Chicago Booth honors four groundbreaking individuals who have shown visionary leadership and made a resounding impact in their careers.
- May 01, 2017
- Leadership
Since 1971, we have celebrated innovative leaders across all industries, from finance to the arts, manufacturing to public service, and beyond. The Distinguished Alumni Awards honor individuals who continue to challenge and change the world we live in, exemplifying the resounding impact of Chicago Booth. This year’s winners—three from the Booth class of 1980—have blazed singular paths to the leading edges of four very different industries: oil, pharmaceutical research, cable television, and food processing. Yet they all have proven their passion for digging deeper and discovering more at every stage of their illustrious careers.
John S. Watson
Chairman of the Board and CEO
Chevron Corporation
Immediately after earning his MBA at Booth, John S. Watson, ’80, joined Chevron as a financial analyst with a passion for the University of Chicago’s approach to economics.
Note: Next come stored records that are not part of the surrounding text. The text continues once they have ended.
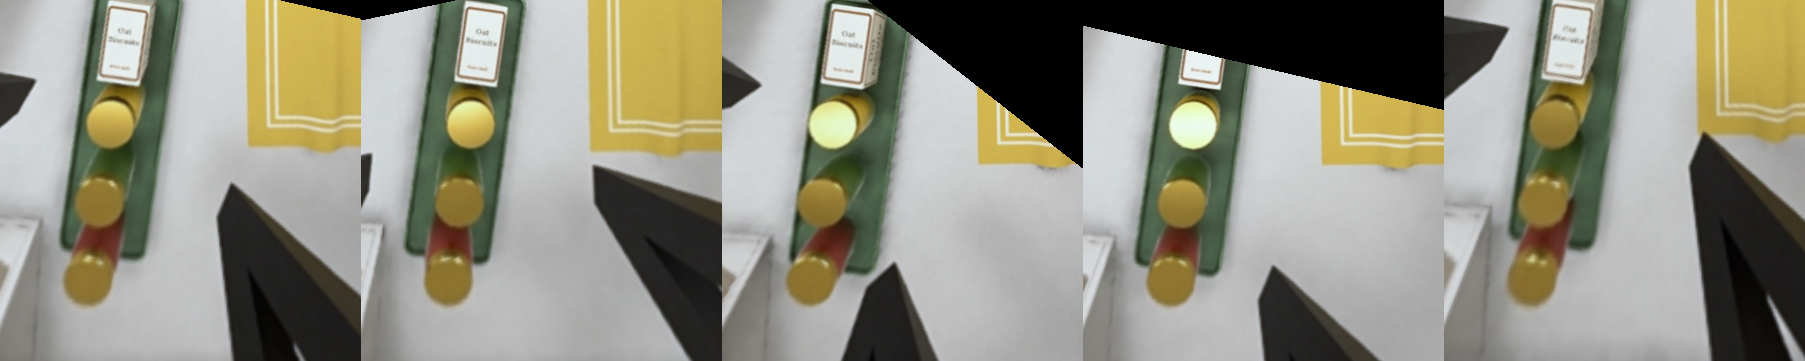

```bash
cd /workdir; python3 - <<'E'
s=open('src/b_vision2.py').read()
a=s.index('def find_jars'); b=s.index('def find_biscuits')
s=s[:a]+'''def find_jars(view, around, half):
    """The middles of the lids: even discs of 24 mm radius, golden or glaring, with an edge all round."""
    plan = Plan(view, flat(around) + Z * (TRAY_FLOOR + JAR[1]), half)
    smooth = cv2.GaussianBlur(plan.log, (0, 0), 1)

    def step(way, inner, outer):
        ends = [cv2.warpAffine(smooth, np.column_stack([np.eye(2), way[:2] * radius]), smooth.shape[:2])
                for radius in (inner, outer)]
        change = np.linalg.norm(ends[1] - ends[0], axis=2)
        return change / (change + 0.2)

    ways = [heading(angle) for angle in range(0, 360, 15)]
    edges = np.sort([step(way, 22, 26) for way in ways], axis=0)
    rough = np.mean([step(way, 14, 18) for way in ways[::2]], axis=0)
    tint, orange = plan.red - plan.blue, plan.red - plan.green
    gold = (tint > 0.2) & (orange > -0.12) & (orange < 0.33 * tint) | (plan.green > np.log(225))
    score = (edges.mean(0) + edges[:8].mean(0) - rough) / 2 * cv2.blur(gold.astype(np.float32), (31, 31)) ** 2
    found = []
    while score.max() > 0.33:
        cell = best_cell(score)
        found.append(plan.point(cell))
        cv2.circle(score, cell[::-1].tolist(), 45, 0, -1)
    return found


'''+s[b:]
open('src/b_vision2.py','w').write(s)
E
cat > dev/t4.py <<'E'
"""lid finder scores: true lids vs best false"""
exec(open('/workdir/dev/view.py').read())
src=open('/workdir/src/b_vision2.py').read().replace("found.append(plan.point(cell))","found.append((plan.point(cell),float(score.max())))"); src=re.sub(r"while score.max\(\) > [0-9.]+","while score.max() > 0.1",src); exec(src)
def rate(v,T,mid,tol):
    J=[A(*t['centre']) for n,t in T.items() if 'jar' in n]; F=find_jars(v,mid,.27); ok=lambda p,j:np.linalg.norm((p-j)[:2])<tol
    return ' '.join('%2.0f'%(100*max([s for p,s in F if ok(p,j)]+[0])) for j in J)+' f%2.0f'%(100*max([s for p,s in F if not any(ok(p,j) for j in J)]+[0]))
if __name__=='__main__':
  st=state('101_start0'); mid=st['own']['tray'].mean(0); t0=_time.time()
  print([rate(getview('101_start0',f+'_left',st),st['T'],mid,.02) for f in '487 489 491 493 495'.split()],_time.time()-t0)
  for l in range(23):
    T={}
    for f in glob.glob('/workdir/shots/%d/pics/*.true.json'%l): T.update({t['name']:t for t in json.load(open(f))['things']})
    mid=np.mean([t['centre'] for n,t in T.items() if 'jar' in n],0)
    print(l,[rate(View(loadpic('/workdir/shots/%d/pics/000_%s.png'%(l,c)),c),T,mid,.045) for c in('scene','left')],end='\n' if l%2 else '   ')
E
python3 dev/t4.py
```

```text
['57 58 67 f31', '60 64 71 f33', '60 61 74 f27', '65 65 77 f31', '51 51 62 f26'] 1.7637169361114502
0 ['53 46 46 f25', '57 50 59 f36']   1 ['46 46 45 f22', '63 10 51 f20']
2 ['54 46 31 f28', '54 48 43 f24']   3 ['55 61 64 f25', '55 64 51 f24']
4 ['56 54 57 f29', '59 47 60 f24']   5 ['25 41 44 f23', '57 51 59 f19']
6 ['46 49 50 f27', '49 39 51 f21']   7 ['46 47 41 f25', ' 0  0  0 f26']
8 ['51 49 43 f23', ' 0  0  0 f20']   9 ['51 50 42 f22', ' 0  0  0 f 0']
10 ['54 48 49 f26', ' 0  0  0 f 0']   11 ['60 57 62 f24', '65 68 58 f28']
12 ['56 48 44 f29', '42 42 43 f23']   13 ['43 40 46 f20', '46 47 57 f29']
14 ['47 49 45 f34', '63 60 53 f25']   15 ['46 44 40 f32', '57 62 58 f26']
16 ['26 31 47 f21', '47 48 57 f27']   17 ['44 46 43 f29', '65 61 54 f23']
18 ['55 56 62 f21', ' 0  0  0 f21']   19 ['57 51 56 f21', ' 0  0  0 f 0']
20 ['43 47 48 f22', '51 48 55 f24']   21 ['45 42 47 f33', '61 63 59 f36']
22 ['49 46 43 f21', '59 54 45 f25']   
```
Rising to his current position as chairman of the board and CEO in 2010, Watson has embraced the American energy giant as a perfect fit over his long career.
“I was raised understanding that integrity and those personal characteristics that make up your reputation are very important,” Watson said. “It was wonderful to join Chevron and find those same characteristics. It’s been very much the compatibility of values, as expressed in the Chevron Way, that has kept me around for 37 years.”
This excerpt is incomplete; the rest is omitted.